Does anyone know why this comes up?
Does anyone know why this comes up?
just tested this on my lucid server and works like a charm.
I'm not antisocial. I'm just not user friendly...
Open Linux Forums
http://lists.samba.org/archive/samba...ry/153320.html :
On Mon, Jan 25, 2010 at 11:44:03AM +0000, Miguel Medalha wrote:
>
> I just installed samba on a new server, 3.4.5-42, 64 bit version from
> Sernet, over CentOS 5.4.
>
> When running testparm, I get the following warning:
>
> rlimit_max: rlimit_max (8192) below minimum Windows limit (16384)
>
> I searched Google for some answer but I couldn't find a satisfactory
> one. What should I do to solve this?
> Can someone from the Samba team enlighten me on this?
It's a warning, you can safely ignore it. Windows 7 clients need to
have exactly the same number of open handles available as Windows
servers, else it fails in some file copy situations with a "out of
handles" message. Samba has taken care of it for you, but it's just
letting you know your fd limit is set a bit low.
Jeremy
haha, that's good to know. so both scenarios work
I'm not antisocial. I'm just not user friendly...
Open Linux Forums
It does not work for me either.
It is not ubuntu specific though, you can have the error on Centos 5:
http://lists.samba.org/archive/samba...ry/153331.html
and solaris as well:
http://lists.samba.org/archive/samba...ry/153949.html
Hi! I tried this issue but the problem is still present:
rlimit_max: rlimit_max (1024) below minimum Windows limit (16384)
thank you
Please see post #13.
It's not a problem that needs to be fixed.
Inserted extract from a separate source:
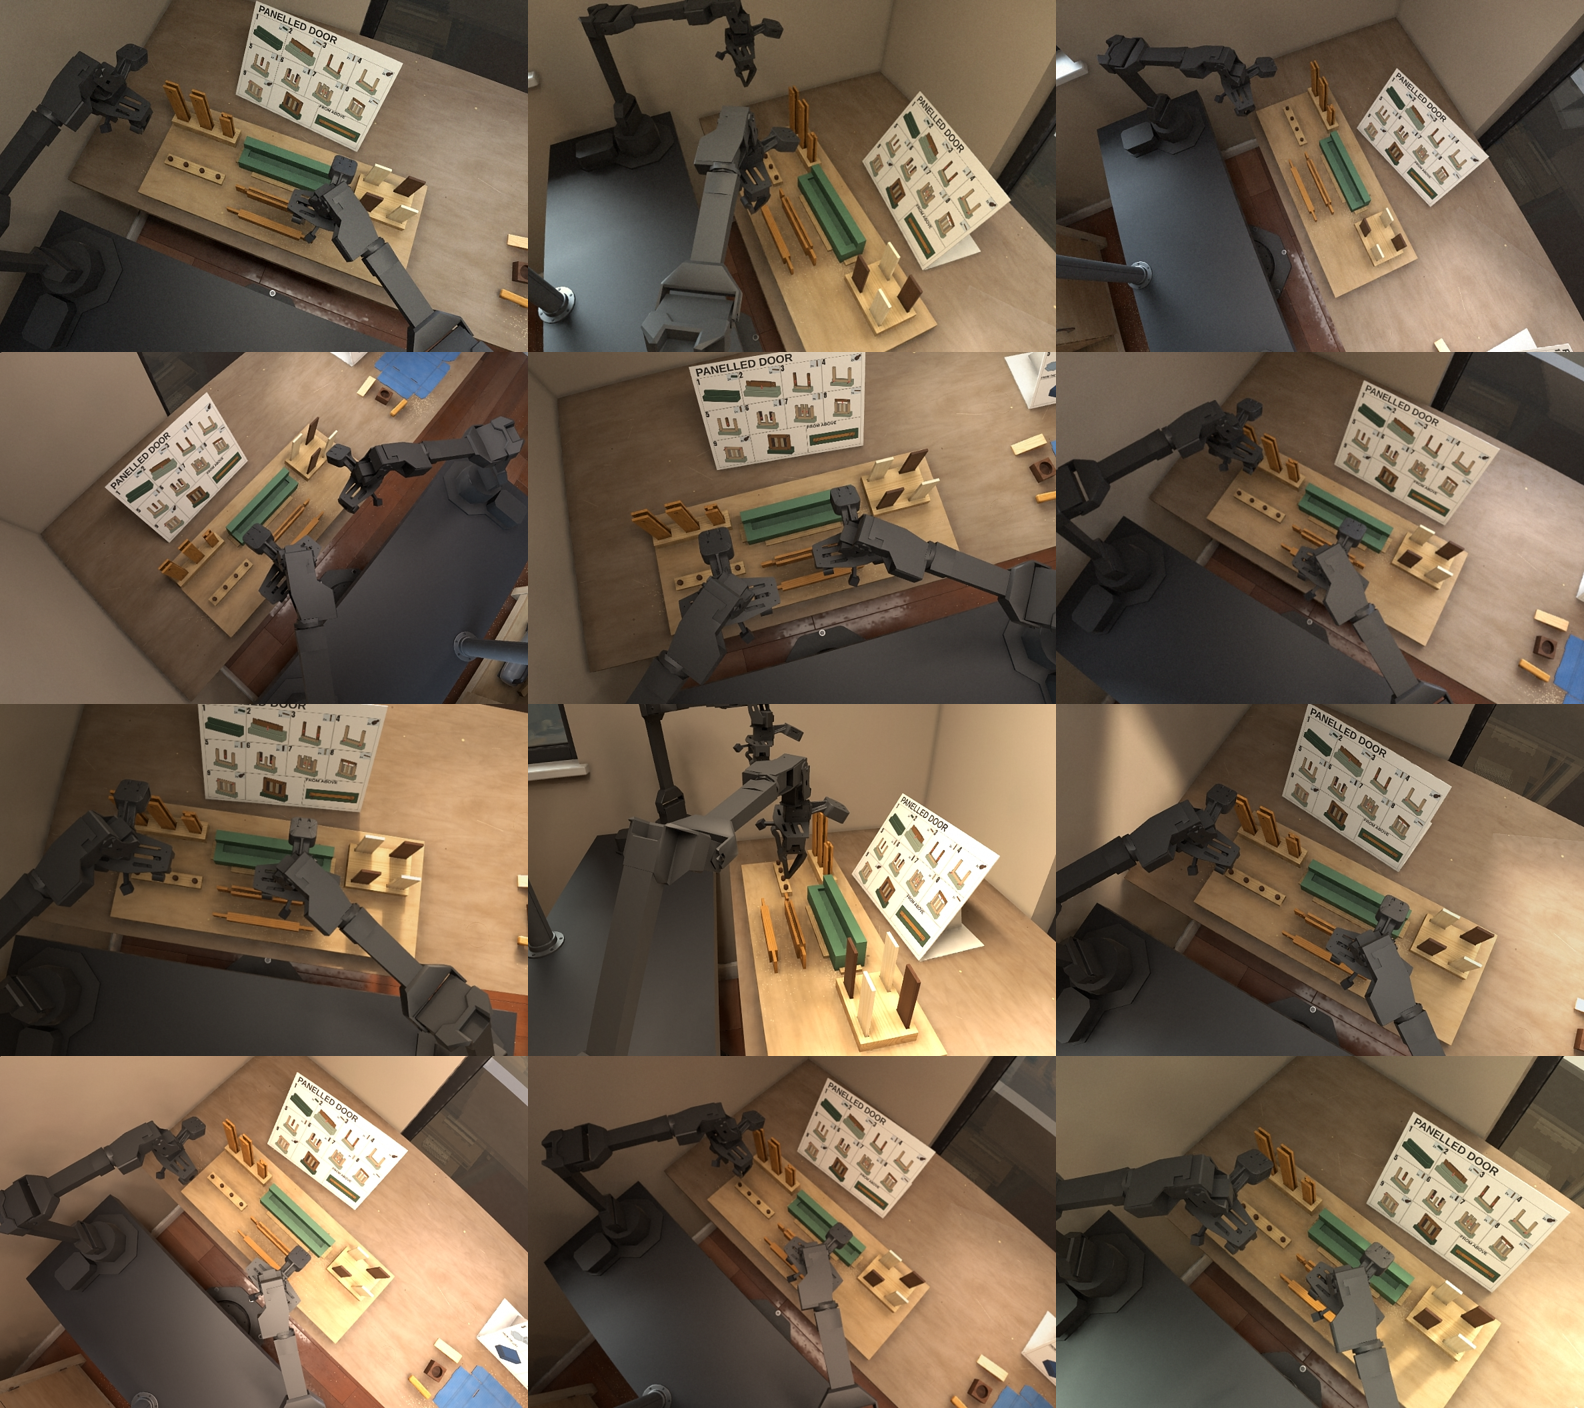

This did not work for me either (new lucid install). I noticed that the * domain specification does not apply to root (according to the files). Basically, this worked for me:
Add the lines:
* - nofile 16384
root - nofile 16384
to your /etc/security/limits.conf file
and reboot.
I really only needed the root line but include the * to be complete in providing a true *. Hope this helps,
The line
root - nofile 16384
worked for me, but I guess it's because it was a server that I never log in to as an ordinary user - just root.
Otherwise, you may need the "* - nofile 16384" line, or more exactly, replace the "*" with the user running samba.
I did not have to reboot though, just logout and in again, then the warning was gone.
I have not yet tried to reboot the server, so I don't know if this setting will survive a reboot - but it would be strange if not..
might not want to just blindly start changing config files, in general.